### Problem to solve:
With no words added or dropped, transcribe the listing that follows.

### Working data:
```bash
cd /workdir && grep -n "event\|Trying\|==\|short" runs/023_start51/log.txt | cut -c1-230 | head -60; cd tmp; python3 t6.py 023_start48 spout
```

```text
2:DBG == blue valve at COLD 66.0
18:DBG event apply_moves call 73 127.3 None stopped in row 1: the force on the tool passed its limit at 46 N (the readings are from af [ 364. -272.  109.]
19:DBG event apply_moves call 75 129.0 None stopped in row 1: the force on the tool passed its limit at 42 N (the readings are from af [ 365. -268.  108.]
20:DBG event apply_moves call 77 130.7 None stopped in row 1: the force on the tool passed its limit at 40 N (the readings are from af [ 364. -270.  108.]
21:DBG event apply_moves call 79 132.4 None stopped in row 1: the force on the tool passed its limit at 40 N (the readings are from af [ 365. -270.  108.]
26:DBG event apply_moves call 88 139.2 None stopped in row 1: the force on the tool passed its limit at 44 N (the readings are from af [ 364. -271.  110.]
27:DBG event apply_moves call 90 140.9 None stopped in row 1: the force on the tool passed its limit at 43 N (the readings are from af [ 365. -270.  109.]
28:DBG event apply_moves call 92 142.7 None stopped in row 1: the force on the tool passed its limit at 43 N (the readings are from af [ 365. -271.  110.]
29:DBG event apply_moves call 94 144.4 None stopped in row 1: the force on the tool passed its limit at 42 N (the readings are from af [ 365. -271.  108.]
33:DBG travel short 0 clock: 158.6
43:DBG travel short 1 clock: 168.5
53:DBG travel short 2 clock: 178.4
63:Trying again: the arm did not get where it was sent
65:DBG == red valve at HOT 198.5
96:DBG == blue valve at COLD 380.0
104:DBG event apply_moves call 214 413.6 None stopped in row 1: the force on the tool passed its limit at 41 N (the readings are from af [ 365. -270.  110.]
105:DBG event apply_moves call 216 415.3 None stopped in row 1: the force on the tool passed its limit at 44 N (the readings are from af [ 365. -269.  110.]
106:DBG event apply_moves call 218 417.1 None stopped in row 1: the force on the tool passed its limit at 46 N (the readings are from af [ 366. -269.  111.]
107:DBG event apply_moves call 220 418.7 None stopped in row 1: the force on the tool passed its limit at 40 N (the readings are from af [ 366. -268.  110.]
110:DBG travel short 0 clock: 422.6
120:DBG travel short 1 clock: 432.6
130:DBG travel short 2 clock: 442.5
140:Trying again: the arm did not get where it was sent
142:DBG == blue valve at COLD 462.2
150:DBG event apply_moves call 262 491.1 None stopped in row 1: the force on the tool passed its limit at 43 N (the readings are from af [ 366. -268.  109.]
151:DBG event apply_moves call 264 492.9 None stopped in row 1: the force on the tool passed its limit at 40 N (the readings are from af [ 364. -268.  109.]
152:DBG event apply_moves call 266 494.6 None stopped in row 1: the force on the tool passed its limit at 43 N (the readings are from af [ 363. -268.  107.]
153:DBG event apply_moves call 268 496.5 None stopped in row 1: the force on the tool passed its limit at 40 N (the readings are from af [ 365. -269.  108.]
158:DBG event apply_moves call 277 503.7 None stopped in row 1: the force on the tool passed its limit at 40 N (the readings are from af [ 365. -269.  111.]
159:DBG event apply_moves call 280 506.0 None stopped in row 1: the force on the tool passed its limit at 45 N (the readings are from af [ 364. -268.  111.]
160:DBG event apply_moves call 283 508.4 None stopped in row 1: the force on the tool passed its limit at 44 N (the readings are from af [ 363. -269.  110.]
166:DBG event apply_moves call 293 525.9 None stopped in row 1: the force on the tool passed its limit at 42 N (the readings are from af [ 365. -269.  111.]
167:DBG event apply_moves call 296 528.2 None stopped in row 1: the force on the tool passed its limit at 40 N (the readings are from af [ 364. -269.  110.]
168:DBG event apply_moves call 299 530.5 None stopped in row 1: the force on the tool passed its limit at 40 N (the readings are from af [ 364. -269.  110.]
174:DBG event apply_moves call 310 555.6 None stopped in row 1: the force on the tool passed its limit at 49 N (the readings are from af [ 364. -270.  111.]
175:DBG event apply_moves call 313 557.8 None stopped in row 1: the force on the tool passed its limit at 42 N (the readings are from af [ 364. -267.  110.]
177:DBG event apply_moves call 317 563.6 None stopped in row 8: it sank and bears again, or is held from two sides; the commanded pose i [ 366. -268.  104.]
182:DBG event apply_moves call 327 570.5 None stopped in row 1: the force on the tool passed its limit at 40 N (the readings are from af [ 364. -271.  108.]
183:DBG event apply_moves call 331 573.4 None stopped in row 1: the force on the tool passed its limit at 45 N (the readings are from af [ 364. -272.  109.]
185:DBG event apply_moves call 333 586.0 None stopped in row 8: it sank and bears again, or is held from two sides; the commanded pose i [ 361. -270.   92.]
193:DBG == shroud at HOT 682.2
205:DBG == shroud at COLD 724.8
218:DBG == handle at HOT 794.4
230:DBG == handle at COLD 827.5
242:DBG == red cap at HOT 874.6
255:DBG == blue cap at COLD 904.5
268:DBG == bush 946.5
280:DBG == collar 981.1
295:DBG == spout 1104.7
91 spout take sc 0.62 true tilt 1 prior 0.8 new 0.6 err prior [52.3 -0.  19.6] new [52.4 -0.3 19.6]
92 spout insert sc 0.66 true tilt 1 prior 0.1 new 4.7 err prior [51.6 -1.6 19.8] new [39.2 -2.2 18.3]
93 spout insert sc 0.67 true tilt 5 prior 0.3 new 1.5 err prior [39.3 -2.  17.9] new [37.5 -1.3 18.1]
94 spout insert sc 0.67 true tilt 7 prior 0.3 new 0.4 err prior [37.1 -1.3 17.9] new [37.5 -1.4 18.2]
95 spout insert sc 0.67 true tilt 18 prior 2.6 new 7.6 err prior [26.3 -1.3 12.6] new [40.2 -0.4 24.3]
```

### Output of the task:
```bash
cd /workdir && grep -n "event\|Trying\|==\|short" runs/023_start51/log.txt | cut -c1-230 | head -60; cd tmp; python3 t6.py 023_start48 spout
```

```text
2:DBG == blue valve at COLD 66.0
18:DBG event apply_moves call 73 127.3 None stopped in row 1: the force on the tool passed its limit at 46 N (the readings are from af [ 364. -272.  109.]
19:DBG event apply_moves call 75 129.0 None stopped in row 1: the force on the tool passed its limit at 42 N (the readings are from af [ 365. -268.  108.]
20:DBG event apply_moves call 77 130.7 None stopped in row 1: the force on the tool passed its limit at 40 N (the readings are from af [ 364. -270.  108.]
21:DBG event apply_moves call 79 132.4 None stopped in row 1: the force on the tool passed its limit at 40 N (the readings are from af [ 365. -270.  108.]
26:DBG event apply_moves call 88 139.2 None stopped in row 1: the force on the tool passed its limit at 44 N (the readings are from af [ 364. -271.  110.]
27:DBG event apply_moves call 90 140.9 None stopped in row 1: the force on the tool passed its limit at 43 N (the readings are from af [ 365. -270.  109.]
28:DBG event apply_moves call 92 142.7 None stopped in row 1: the force on the tool passed its limit at 43 N (the readings are from af [ 365. -271.  110.]
29:DBG event apply_moves call 94 144.4 None stopped in row 1: the force on the tool passed its limit at 42 N (the readings are from af [ 365. -271.  108.]
33:DBG travel short 0 clock: 158.6
43:DBG travel short 1 clock: 168.5
53:DBG travel short 2 clock: 178.4
63:Trying again: the arm did not get where it was sent
65:DBG == red valve at HOT 198.5
96:DBG == blue valve at COLD 380.0
104:DBG event apply_moves call 214 413.6 None stopped in row 1: the force on the tool passed its limit at 41 N (the readings are from af [ 365. -270.  110.]
105:DBG event apply_moves call 216 415.3 None stopped in row 1: the force on the tool passed its limit at 44 N (the readings are from af [ 365. -269.  110.]
106:DBG event apply_moves call 218 417.1 None stopped in row 1: the force on the tool passed its limit at 46 N (the readings are from af [ 366. -269.  111.]
107:DBG event apply_moves call 220 418.7 None stopped in row 1: the force on the tool passed its limit at 40 N (the readings are from af [ 366. -268.  110.]
110:DBG travel short 0 clock: 422.6
120:DBG travel short 1 clock: 432.6
130:DBG travel short 2 clock: 442.5
140:Trying again: the arm did not get where it was sent
142:DBG == blue valve at COLD 462.2
150:DBG event apply_moves call 262 491.1 None stopped in row 1: the force on the tool passed its limit at 43 N (the readings are from af [ 366. -268.  109.]
151:DBG event apply_moves call 264 492.9 None stopped in row 1: the force on the tool passed its limit at 40 N (the readings are from af [ 364. -268.  109.]
152:DBG event apply_moves call 266 494.6 None stopped in row 1: the force on the tool passed its limit at 43 N (the readings are from af [ 363. -268.  107.]
153:DBG event apply_moves call 268 496.5 None stopped in row 1: the force on the tool passed its limit at 40 N (the readings are from af [ 365. -269.  108.]
158:DBG event apply_moves call 277 503.7 None stopped in row 1: the force on the tool passed its limit at 40 N (the readings are from af [ 365. -269.  111.]
159:DBG event apply_moves call 280 506.0 None stopped in row 1: the force on the tool passed its limit at 45 N (the readings are from af [ 364. -268.  111.]
160:DBG event apply_moves call 283 508.4 None stopped in row 1: the force on the tool passed its limit at 44 N (the readings are from af [ 363. -269.  110.]
166:DBG event apply_moves call 293 525.9 None stopped in row 1: the force on the tool passed its limit at 42 N (the readings are from af [ 365. -269.  111.]
167:DBG event apply_moves call 296 528.2 None stopped in row 1: the force on the tool passed its limit at 40 N (the readings are from af [ 364. -269.  110.]
168:DBG event apply_moves call 299 530.5 None stopped in row 1: the force on the tool passed its limit at 40 N (the readings are from af [ 364. -269.  110.]
174:DBG event apply_moves call 310 555.6 None stopped in row 1: the force on the tool passed its limit at 49 N (the readings are from af [ 364. -270.  111.]
175:DBG event apply_moves call 313 557.8 None stopped in row 1: the force on the tool passed its limit at 42 N (the readings are from af [ 364. -267.  110.]
177:DBG event apply_moves call 317 563.6 None stopped in row 8: it sank and bears again, or is held from two sides; the commanded pose i [ 366. -268.  104.]
182:DBG event apply_moves call 327 570.5 None stopped in row 1: the force on the tool passed its limit at 40 N (the readings are from af [ 364. -271.  108.]
183:DBG event apply_moves call 331 573.4 None stopped in row 1: the force on the tool passed its limit at 45 N (the readings are from af [ 364. -272.  109.]
185:DBG event apply_moves call 333 586.0 None stopped in row 8: it sank and bears again, or is held from two sides; the commanded pose i [ 361. -270.   92.]
193:DBG == shroud at HOT 682.2
205:DBG == shroud at COLD 724.8
218:DBG == handle at HOT 794.4
230:DBG == handle at COLD 827.5
242:DBG == red cap at HOT 874.6
255:DBG == blue cap at COLD 904.5
268:DBG == bush 946.5
280:DBG == collar 981.1
295:DBG == spout 1104.7
91 spout take sc 0.62 true tilt 1 prior 0.8 new 0.6 err prior [52.3 -0.  19.6] new [52.4 -0.3 19.6]
92 spout insert sc 0.66 true tilt 1 prior 0.1 new 4.7 err prior [51.6 -1.6 19.8] new [39.2 -2.2 18.3]
93 spout insert sc 0.67 true tilt 5 prior 0.3 new 1.5 err prior [39.3 -2.  17.9] new [37.5 -1.3 18.1]
94 spout insert sc 0.67 true tilt 7 prior 0.3 new 0.4 err prior [37.1 -1.3 17.9] new [37.5 -1.4 18.2]
95 spout insert sc 0.67 true tilt 18 prior 2.6 new 7.6 err prior [26.3 -1.3 12.6] new [40.2 -0.4 24.3]
```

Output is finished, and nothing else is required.